While it is always good to be cautious, this was an in vitro investigation in cells and mice injected with cancerous cells (not endogenous cancer), which makes me cautious about these results as well.

 

For the last 20 years I have read many cautious statements about any substance or therapeutic that generically increases some aspect of metabolism or growth. The fear is always that these treatments will cause cancer cells to proliferate. My layman reasoning as to why this is not always the case is that you are also most likely going to increase internal cancer defenses.
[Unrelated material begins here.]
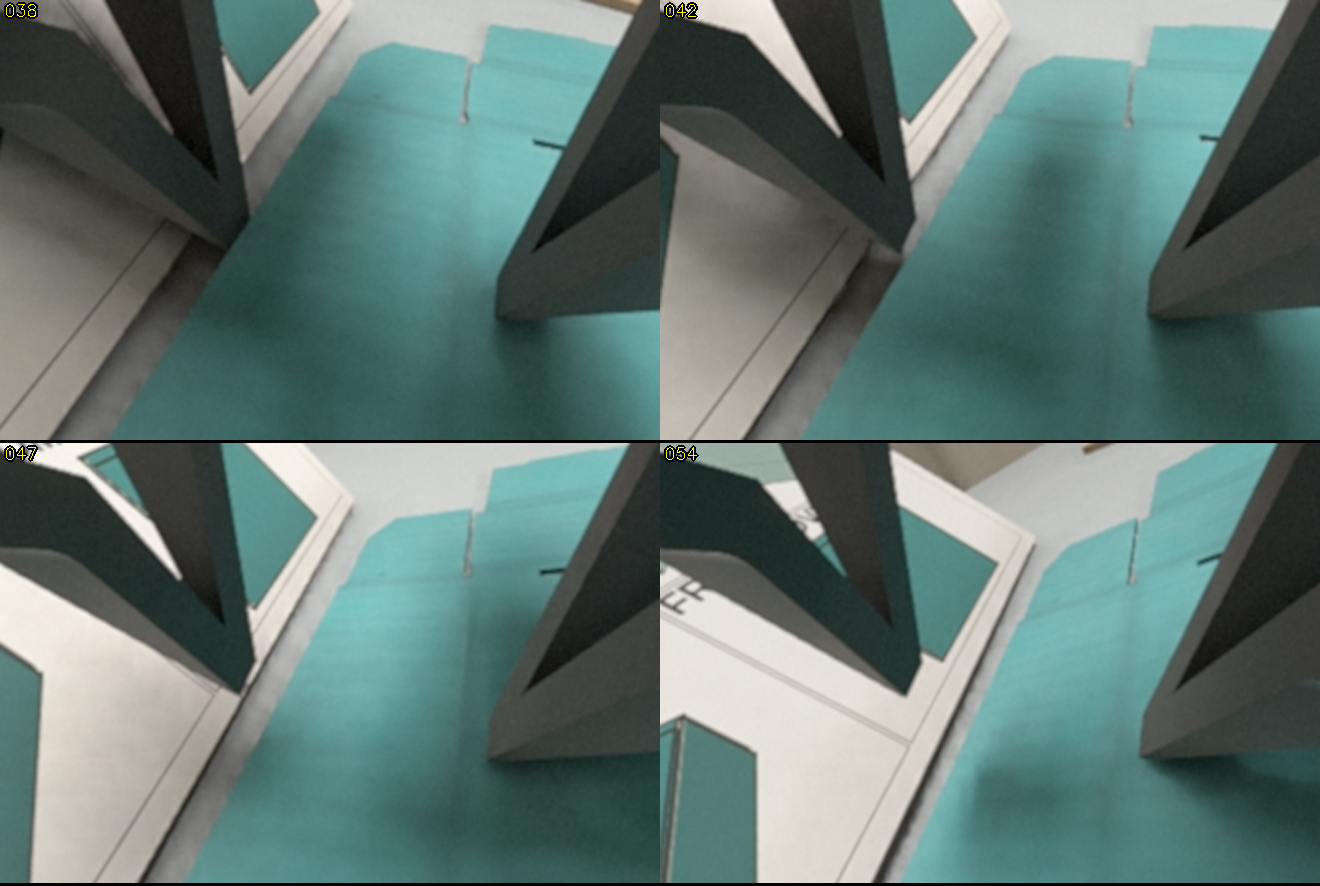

For people who have higher cancer resistance into old age, it seems there would still be a net benefit to increasing some aspect of metabolism (to rebuild or regenerate broken down systems).

 

However, as an alternative, the SENS approach of "repairing damage" does not seem to carry along the "fear of cancer" baggage.

Edited by Mind, 22 January 2021 - 07:55 PM.

[MikeDC]

Four or five studies on mice in vivo has already shown that increasing NAD+ reduce cancer migration and growth. B3 can significantly increase cancer therapy by a few folds.

[MikeDC]

You are also much less likely to get cancer by maintaining high NAD+ levels so DNA damage can be repaired and your immune cells are healthy.

[Daniel Cooper]

Four or five studies on mice in vivo has already shown that increasing NAD+ reduce cancer migration and growth. B3 can significantly increase cancer therapy by a few folds.

 

Can you give us some links to those studies?

[MikeDC]

https://www.nature.c...1590-020-0793-3

[Michael]

The last 3 posts (on stopping cancer by getting pregnant) are quite clearly off-topic; unless someone cogently objects, I'm going to cleave them off into a separate thread. Please put votes "for" by way of "agree" tags on this post; if you disagree, please instead make a post explaining your objection.

[osris]

The study cited in the first post in this thread, relies on mouse models of pancreatic and ovarian cancers and this may limit the generalizability of the findings to other cancer types or human populations. Also, the translation of these findings to clinical settings, particularly the proposed use of NAMPT inhibitors to mitigate the pro-tumorigenic effects of NAD+ augmentation, requires validation in human trials.